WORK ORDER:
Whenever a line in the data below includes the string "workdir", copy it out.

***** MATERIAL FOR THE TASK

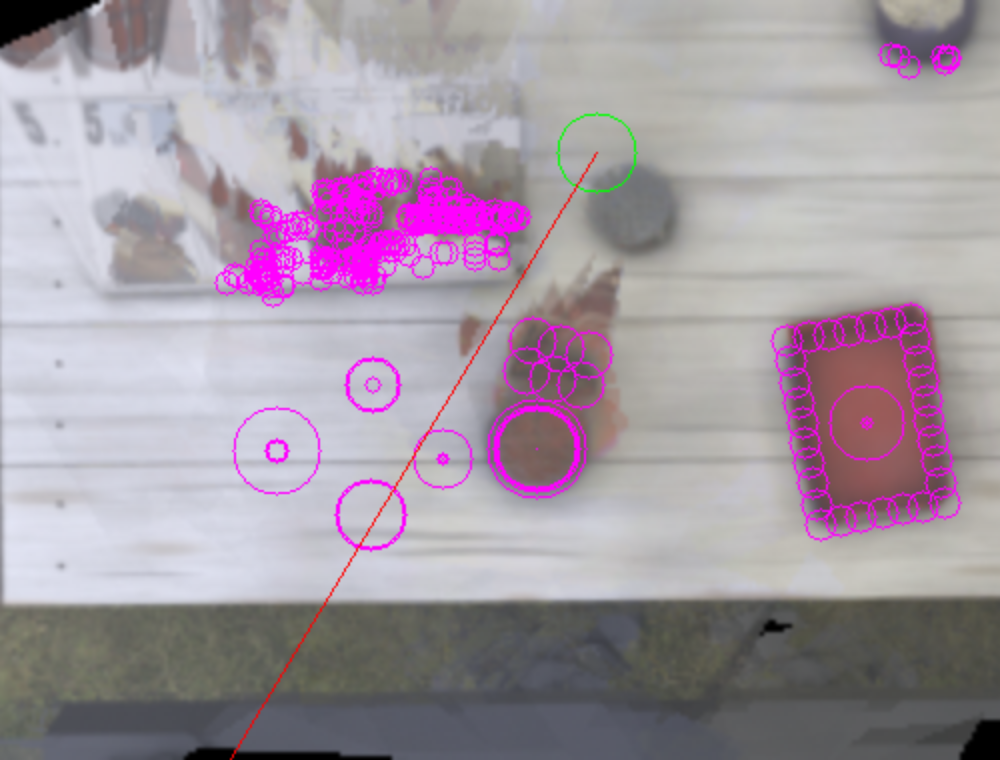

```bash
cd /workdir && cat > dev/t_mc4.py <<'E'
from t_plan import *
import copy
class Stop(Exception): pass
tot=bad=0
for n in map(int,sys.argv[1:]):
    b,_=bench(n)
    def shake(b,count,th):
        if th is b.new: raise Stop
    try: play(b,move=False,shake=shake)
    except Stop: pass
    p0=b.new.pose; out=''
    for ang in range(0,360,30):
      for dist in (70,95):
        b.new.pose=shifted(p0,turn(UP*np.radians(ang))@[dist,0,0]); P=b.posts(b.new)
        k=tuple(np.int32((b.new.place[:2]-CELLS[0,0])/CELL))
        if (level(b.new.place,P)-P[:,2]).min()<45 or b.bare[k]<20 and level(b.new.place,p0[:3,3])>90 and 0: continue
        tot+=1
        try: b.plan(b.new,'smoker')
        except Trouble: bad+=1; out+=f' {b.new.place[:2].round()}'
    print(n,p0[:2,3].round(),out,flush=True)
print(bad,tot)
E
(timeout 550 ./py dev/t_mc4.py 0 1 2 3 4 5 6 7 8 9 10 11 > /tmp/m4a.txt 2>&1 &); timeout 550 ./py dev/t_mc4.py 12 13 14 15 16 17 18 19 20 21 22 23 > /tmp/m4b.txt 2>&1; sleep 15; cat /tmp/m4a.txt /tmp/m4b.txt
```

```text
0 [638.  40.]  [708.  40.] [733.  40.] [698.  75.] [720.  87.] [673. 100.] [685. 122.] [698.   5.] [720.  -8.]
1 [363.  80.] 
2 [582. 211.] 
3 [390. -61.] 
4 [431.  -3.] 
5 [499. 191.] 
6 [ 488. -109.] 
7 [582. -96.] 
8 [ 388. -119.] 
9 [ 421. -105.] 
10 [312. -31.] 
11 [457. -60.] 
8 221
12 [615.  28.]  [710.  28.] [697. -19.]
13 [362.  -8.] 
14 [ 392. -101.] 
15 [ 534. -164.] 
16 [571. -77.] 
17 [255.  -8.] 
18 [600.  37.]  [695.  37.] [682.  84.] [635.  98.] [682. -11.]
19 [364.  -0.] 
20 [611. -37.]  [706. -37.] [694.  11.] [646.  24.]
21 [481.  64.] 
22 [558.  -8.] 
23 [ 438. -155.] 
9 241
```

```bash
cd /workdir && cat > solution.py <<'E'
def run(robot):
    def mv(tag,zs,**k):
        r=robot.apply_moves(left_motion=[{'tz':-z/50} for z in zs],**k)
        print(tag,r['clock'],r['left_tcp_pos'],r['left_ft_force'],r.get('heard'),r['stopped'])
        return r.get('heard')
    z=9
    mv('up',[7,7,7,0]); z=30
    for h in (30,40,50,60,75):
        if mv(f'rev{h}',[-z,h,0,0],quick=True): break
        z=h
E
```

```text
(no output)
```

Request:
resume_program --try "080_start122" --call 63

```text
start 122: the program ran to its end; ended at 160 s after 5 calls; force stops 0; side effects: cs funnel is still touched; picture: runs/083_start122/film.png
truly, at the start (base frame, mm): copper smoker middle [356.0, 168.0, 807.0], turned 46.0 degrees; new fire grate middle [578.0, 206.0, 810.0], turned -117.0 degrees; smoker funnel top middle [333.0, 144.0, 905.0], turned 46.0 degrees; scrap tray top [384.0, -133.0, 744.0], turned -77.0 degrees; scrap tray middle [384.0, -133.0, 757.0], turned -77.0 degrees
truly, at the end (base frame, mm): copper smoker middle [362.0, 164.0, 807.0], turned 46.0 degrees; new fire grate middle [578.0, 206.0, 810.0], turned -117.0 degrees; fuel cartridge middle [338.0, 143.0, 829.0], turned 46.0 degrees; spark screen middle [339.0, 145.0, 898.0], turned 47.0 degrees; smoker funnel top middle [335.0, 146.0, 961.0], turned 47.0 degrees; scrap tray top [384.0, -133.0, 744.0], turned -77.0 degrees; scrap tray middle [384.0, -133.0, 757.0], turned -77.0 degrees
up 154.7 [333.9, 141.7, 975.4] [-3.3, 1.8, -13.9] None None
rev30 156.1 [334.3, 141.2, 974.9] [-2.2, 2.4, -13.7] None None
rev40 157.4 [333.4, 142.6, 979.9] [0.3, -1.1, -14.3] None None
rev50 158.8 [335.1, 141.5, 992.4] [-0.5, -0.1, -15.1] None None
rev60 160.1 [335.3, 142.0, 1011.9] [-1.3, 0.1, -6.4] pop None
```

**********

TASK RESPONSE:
cd /workdir && cat > dev/t_mc4.py <<'E'
cd /workdir && cat > solution.py <<'E'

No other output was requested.